Enhancing Civil Engineering Education through Affordable AR Tools for Visualizing BIM Models
Publication: Journal of Civil Engineering Education
Volume 150, Issue 3
Abstract
Traditionally, civil engineering infrastructures have been represented through two-dimensional (2D) drawings, which can lead to interpretation errors and jeopardize engineers’ understanding of complex projects. However, with the development of building information modeling (BIM) methodology, civil engineering projects can now be virtually modeled in three-dimensional (3D), offering a more accurate representation. Augmented reality (AR) tools can be linked to BIM models for educational purposes, allowing for a more immersive and interactive learning experience. While previous studies have focused on improving the visualization of mechanical and civil engineering drawings, this study presents the development of a low-cost AR tool for visualizing BIM models and its application in civil engineering courses. To achieve this, the main state-of-the-art AR software was compared for their characteristics and functionalities, and the software, Unity, was selected to develop an AR visualization tool. The application of this tool was then presented, along with an analysis of its benefits when introduced into two civil engineering courses at the University of Castilla La Mancha (UCLM) in Spain: Descriptive geometry, and Design work of a structure. Overall, the results of the study suggest that the integration of AR tools into civil engineering education can enhance students’ learning experience and improve their understanding of complex projects.
Practical Applications
Based on the insights from this study, the following practical recommendations for educators and researchers were obtained: Firstly, integration of AR tools in Civil Engineering educational curriculum: The positive appreciation of the students in the analyzed courses shows the potential benefits of implementing AR tools in other civil engineering courses to enhance the visualization of complex engineering concepts, ultimately improving students’ understanding and engagement. In this context, this study serves as an invitation to civil engineering educators to consider the use of visualization tools, like AR, into their subjects. Secondly, customized AR solutions: Educators and researchers should explore the development of customized AR solutions tailored to their specific course objectives. This customization of AR solutions with the methodology for the development of the AR app proposed in the section “AR App” is a straightforward task. Thirdly, continuous assessment: Regularly assess the effectiveness of AR tools through surveys and feedback from students. This continuous assessment allows for ongoing refinement and improvement of the tools to optimize the learning experience.

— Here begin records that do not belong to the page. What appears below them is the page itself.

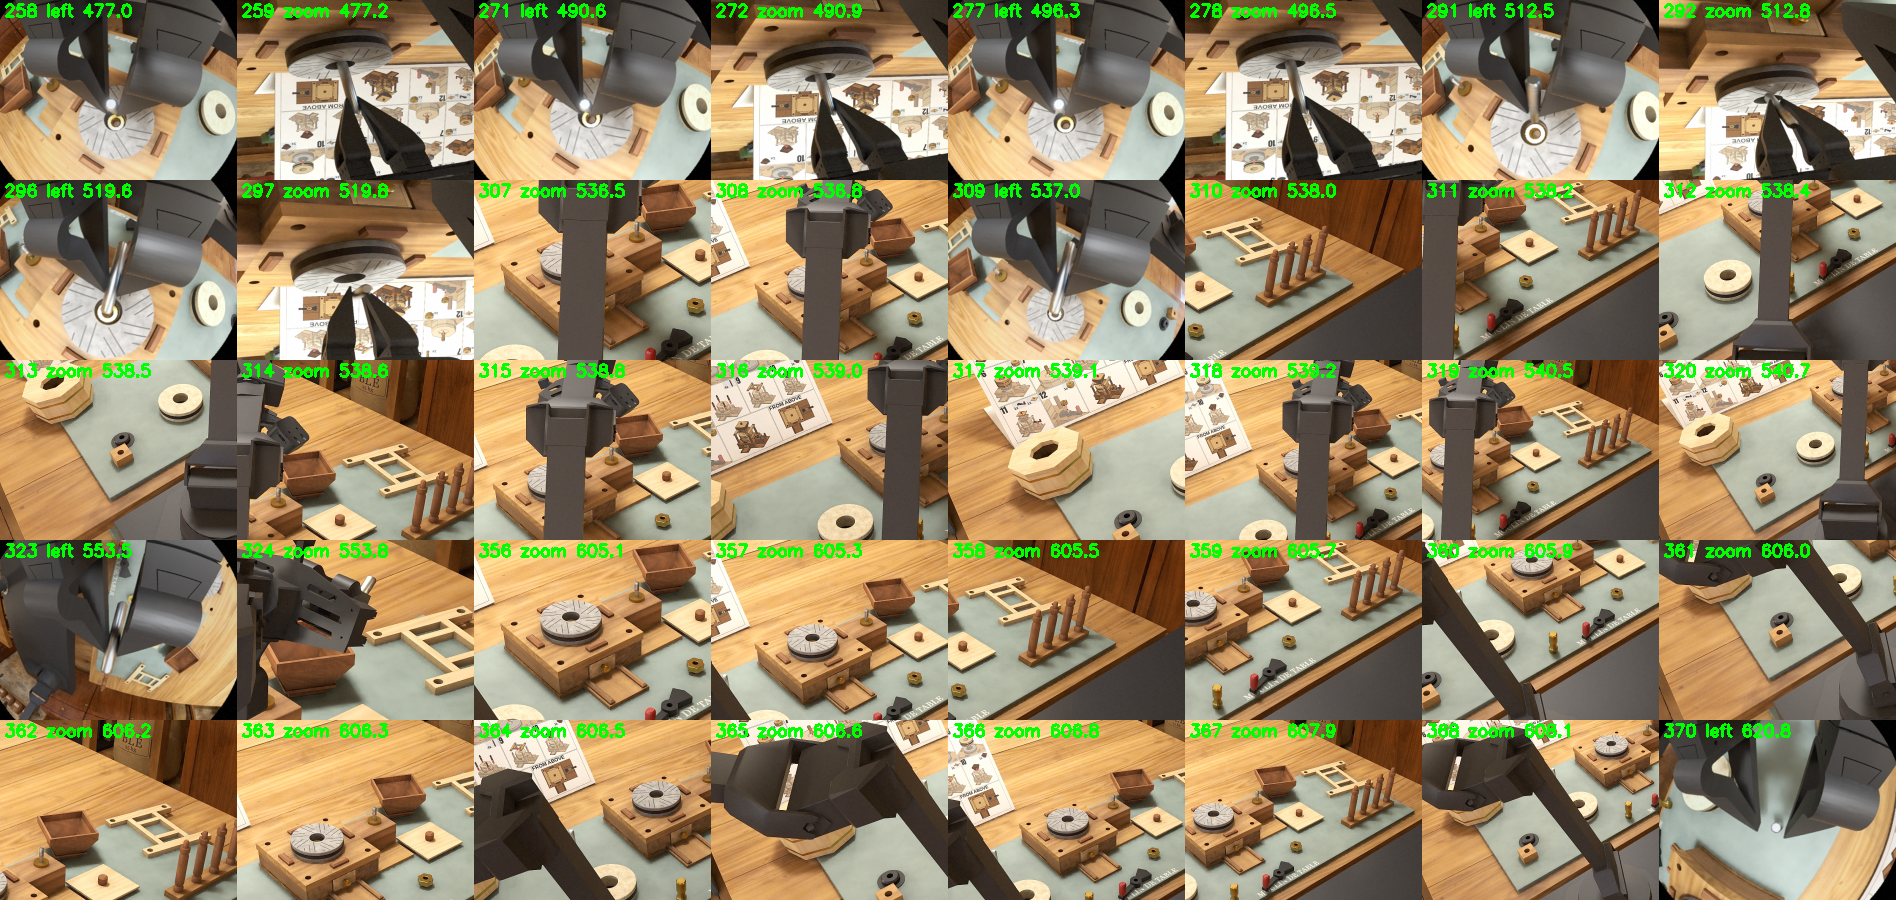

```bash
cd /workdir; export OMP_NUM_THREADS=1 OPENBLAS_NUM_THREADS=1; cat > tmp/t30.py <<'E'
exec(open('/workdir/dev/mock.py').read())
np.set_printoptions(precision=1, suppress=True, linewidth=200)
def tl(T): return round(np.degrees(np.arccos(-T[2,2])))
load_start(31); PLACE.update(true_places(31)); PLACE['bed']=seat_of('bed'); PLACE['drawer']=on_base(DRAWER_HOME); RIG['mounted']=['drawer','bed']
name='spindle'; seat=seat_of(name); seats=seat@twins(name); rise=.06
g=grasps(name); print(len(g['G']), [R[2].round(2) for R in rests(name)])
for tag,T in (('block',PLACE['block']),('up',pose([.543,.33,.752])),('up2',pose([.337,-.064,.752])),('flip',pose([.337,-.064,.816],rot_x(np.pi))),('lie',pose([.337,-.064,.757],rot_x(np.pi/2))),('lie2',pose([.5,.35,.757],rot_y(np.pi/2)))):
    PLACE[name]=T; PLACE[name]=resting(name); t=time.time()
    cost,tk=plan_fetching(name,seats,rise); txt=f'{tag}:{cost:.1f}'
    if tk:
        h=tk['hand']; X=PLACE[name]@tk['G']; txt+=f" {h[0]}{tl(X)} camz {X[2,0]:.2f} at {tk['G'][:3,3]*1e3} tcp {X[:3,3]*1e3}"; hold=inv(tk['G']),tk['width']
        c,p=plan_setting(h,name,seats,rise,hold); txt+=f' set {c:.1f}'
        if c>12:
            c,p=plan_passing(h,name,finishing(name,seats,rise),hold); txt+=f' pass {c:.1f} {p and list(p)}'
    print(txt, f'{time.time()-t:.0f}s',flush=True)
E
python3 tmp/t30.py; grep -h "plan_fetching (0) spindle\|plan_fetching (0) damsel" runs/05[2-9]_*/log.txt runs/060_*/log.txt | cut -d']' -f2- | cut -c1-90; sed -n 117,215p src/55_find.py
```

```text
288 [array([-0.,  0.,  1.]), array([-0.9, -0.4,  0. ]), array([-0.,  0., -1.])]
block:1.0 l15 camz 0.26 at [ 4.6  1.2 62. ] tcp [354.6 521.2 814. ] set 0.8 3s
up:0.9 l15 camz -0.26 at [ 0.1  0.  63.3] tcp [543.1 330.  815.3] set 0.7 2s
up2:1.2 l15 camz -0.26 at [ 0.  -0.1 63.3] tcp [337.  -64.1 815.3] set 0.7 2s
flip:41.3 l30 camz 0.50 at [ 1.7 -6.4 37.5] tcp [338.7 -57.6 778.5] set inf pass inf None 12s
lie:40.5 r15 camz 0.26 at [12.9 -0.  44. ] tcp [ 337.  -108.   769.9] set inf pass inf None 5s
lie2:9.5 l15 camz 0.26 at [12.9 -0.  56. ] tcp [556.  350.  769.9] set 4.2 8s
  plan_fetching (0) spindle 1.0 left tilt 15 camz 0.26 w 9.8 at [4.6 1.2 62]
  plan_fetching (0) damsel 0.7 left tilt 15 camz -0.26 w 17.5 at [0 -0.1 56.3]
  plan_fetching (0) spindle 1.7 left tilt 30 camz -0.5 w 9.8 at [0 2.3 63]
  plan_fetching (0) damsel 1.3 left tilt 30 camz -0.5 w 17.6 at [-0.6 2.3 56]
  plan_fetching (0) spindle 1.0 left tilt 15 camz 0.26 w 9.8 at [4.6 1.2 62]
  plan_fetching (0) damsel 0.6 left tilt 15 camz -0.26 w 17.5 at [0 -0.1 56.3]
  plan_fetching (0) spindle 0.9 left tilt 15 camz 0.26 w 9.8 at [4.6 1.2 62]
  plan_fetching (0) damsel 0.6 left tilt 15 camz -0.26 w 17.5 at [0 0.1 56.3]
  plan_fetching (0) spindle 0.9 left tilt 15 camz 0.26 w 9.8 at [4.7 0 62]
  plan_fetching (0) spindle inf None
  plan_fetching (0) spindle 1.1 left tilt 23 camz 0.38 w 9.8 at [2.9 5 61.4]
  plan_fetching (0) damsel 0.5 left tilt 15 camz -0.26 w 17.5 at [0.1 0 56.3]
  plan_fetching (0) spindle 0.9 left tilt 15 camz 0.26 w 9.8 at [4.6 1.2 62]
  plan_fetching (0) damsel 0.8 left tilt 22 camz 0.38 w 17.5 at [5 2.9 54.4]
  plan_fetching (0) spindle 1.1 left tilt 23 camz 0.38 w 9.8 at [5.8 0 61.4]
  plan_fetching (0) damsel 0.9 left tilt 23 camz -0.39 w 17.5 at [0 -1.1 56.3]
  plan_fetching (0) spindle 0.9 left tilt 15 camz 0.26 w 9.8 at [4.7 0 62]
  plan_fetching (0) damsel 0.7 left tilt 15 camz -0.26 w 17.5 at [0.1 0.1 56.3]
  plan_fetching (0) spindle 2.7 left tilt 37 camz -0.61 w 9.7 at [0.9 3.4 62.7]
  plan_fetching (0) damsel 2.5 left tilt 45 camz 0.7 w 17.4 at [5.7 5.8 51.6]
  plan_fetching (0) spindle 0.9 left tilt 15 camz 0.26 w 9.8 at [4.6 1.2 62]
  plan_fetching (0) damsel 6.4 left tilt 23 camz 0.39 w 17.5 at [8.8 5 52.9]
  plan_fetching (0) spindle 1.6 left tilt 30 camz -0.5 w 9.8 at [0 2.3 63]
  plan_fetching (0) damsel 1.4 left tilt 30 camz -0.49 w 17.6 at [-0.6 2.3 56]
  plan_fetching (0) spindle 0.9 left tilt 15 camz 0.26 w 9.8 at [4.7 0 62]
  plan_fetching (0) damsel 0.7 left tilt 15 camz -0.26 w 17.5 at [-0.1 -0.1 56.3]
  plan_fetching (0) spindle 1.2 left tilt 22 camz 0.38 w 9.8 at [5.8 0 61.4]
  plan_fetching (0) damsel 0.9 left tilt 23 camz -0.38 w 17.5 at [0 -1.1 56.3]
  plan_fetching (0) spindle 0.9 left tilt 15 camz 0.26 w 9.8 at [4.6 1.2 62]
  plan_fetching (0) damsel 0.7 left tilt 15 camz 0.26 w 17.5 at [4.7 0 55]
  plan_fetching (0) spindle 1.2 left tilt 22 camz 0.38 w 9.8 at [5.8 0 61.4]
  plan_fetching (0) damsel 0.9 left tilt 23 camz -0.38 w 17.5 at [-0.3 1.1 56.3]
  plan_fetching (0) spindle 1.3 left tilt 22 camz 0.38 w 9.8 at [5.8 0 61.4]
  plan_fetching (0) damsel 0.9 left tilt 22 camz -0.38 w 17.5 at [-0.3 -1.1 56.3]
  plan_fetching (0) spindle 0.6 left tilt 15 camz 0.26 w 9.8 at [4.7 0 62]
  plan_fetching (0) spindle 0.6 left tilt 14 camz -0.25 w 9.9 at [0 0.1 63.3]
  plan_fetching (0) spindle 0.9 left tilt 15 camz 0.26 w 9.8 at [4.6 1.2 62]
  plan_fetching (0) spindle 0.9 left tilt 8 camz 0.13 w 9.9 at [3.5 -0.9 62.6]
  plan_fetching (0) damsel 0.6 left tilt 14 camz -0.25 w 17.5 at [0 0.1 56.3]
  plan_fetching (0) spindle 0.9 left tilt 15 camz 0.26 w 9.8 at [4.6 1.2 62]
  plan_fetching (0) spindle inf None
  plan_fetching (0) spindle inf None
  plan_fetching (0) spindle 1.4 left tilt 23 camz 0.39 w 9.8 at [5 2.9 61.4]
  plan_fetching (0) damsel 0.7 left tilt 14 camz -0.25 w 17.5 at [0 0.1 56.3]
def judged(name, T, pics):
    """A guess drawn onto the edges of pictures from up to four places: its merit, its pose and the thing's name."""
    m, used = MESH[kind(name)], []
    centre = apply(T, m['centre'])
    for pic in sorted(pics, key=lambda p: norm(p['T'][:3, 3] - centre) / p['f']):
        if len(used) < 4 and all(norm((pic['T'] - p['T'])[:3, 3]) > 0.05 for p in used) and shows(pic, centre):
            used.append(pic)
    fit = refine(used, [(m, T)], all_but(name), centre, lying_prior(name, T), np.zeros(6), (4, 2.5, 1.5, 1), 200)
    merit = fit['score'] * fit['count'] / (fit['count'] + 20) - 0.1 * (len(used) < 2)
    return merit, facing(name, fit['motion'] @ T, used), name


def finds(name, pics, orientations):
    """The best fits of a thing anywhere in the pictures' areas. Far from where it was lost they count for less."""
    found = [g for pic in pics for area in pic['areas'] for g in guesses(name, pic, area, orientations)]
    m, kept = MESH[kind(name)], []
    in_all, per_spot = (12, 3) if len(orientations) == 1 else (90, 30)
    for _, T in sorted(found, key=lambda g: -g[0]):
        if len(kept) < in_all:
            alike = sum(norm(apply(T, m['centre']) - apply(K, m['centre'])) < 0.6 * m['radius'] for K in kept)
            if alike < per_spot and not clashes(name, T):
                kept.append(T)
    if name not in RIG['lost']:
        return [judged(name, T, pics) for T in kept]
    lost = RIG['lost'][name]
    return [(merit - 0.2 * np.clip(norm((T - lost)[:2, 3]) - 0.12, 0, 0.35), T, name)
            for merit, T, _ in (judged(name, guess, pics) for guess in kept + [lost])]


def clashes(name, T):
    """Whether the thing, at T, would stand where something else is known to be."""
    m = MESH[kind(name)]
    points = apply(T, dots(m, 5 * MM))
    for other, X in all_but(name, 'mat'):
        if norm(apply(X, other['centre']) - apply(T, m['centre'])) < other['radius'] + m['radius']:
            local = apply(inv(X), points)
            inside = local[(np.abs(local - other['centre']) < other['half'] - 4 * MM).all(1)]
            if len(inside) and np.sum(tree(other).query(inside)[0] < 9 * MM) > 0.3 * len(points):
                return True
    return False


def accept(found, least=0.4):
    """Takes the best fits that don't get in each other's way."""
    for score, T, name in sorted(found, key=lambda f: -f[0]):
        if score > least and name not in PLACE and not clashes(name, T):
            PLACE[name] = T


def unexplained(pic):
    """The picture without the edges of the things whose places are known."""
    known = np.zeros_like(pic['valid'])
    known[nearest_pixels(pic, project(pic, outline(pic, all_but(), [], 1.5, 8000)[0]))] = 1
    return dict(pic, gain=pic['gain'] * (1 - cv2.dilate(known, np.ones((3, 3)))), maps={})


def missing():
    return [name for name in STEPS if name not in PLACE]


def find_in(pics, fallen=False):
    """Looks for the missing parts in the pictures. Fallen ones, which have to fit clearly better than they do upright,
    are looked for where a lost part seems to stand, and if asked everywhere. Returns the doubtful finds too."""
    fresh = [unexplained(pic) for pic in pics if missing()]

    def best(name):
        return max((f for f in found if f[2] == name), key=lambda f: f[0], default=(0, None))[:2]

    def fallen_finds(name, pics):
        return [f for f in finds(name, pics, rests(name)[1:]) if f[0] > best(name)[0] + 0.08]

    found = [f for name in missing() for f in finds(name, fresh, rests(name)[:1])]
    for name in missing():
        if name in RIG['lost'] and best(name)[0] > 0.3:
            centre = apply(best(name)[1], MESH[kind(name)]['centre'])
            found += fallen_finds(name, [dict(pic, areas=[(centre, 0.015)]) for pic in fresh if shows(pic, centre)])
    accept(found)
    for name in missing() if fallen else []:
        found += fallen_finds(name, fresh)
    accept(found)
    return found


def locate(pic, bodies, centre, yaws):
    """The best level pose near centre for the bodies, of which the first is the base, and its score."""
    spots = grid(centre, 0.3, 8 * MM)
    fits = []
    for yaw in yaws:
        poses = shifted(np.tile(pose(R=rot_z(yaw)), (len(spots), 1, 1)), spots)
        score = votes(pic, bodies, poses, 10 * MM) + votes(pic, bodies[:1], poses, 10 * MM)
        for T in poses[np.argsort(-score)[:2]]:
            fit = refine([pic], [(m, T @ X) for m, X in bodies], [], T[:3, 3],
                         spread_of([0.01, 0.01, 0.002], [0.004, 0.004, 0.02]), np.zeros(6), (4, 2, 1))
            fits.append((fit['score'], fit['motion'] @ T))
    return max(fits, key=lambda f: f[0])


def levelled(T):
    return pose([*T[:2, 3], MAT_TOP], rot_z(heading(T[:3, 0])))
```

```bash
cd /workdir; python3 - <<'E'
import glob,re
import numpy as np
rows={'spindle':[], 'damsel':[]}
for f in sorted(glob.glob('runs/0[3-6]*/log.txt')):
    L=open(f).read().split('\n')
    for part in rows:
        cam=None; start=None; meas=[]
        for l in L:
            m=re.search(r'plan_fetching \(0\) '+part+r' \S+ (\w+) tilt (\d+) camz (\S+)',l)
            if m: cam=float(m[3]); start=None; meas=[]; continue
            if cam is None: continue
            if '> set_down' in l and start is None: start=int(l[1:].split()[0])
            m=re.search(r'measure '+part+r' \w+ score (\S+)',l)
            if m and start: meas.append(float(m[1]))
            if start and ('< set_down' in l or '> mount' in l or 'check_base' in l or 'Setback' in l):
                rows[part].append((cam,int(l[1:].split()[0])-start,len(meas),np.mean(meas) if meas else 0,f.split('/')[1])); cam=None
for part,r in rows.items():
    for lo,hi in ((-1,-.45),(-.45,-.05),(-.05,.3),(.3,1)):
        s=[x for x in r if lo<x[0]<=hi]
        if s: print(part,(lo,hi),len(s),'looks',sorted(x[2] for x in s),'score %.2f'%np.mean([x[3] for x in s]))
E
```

Finally, dissemination of best practices: Share experiences and best practices in implementing AR tools in civil engineering education with the broader academic community. Collaboration and knowledge sharing can promote innovation and advancement in this field. By adhering to these practical recommendations, educators and researchers can harness the potential of AR technology to create a dynamic and enriching educational environment for students, fostering deeper comprehension and engagement with complex civil engineering concepts.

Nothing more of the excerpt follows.